Not only was Brian Dawkins an All-Pro free safety for the Eagles, but little did he know he was a recruiter for them, as well.
While at Boise State, Quintin Mikell watched Philadelphia’s games on television and became a fan of Dawkins. Because of that, and the lack of depth at both safety positions, he felt that the Eagles offered the best opportunity to make a team as a free agent when he wasn’t chosen in the 2003 NFL Draft.
“I didn’t come with the mindset of, all right, I’m going to beat out these guys,” Mikell says. “I came with the mindset of, at the very least, learn as much as I could from them. Learn as much as I could about the system by watching them, and then just see what happens after that.”
Mikell earned a spot on the roster and was a standout contributor on special teams as well as a key backup at safety early in his career. He was on the field in short-yardage and goal-line situations.
“Everyone’s a little bit different,” Mikell says. “There are some guys that come in who are ready to play right away and there are some guys that it takes a year or two. I feel like I had the ability, but the other aspects of the game, I didn’t have yet. What I struggled at was playing deep middle, playing deep halves, because I didn’t do a whole lot of that in college. So, it took me a while to really get ready.”
After leading the Eagles’ special teams in tackles for two consecutive seasons and helping them reach Super Bowl XXXIX, Mikell started five games in 2007 at free safety in place of Dawkins and six games at strong safety for Sean Considine due to injuries. Mikell led all Eagles defensive backs that season with 98 tackles.
Becoming the starting strong safety the following year, Mikell led the Eagles with a career-high 169 tackles to go along with three interceptions, nine passes defensed, two sacks, and four forced fumbles. The Associated Press named him a second-team All-Pro.
During his eight seasons with Philadelphia from 2003-10, Mikell led the team in tackles three seasons and was selected to play in the Pro Bowl following the 2009 campaign. He concluded his career after three more seasons with the then-St. Louis Rams and Carolina Panthers.
“I felt like I was a guy that took every opportunity that was given and I made something of it,” says Mikell. “I was a guy that didn’t get a lot of pub and lack of a better word, respect, not getting drafted and all that stuff. I did it the hard way and ended up making the team, becoming a starter, being a special teams MVP, which I’m very proud of, making it to the Pro Bowl, and making it to the Super Bowl.
“I felt like coming from the bottom, I was able to do a lot of things that many people wished that they could do in the NFL. I’ve been truly blessed.

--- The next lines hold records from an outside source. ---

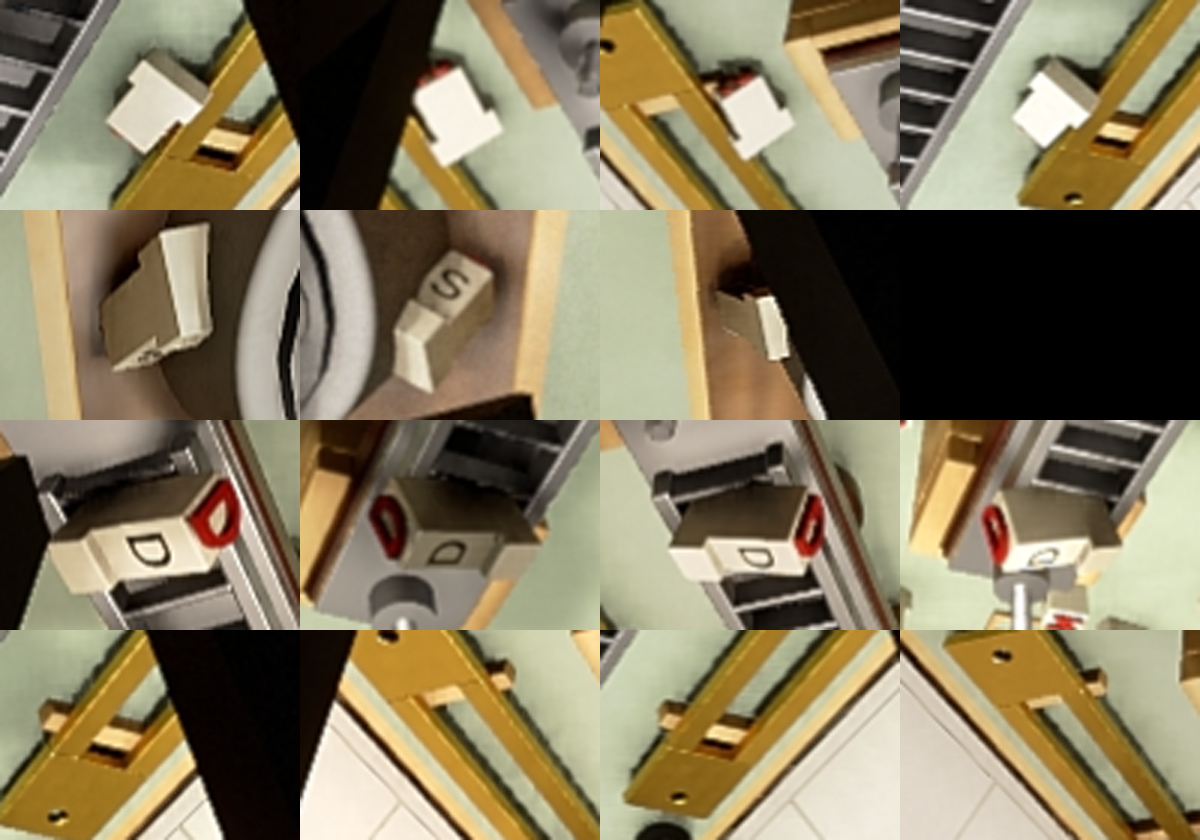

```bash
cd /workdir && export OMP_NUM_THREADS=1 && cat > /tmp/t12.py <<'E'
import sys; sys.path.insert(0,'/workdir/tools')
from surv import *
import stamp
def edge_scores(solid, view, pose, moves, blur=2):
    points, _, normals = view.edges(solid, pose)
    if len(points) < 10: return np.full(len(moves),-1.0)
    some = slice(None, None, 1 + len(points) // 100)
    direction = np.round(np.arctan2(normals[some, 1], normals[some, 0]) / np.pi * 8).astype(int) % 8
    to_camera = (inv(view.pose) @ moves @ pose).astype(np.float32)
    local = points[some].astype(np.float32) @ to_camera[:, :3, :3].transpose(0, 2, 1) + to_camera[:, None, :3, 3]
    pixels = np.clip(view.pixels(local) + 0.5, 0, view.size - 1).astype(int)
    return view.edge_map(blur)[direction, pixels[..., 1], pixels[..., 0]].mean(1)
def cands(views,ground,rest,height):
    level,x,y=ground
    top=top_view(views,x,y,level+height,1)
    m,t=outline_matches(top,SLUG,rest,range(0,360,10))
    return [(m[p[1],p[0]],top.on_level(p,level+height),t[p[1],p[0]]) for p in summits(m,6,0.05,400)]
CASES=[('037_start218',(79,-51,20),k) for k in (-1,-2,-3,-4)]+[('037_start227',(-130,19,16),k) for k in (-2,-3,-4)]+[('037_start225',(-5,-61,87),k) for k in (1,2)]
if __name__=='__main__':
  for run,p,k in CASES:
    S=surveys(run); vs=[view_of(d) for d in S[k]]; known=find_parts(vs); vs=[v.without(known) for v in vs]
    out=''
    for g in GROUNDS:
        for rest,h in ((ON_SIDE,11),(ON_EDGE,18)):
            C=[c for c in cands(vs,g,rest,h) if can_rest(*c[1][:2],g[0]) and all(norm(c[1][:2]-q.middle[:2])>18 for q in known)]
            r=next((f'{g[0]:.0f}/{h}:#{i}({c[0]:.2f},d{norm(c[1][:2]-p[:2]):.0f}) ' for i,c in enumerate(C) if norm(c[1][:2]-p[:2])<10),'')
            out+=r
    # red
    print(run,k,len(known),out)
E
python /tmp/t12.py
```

That’s something I’m very proud of. I think I made the right decision signing with the Eagles.”
Mikell will be the Honorary Alumni Captain presented by Santander when Philadelphia hosts the New York Giants this afternoon.
“It’s a huge honor to be asked to be the honorary captain,” Mikell says. “Being myself and the kind of low-key person I am, and the way I came up through the ranks and stuff, I wasn’t expecting it. I truly appreciate it and I feel appreciated for my time here.”
Is being asked even more special because it’s a game against a division rival?
“Oh, absolutely. That was the first thing that popped up into my mind, the Giants,” Mikell said with a laugh. “I couldn’t have asked for a better team to be honorary captain against. It’s well-documented that I can’t stand the Giants. They’re my most-hated team. Even more so than Dallas. So, I’m glad that it’s against this team.”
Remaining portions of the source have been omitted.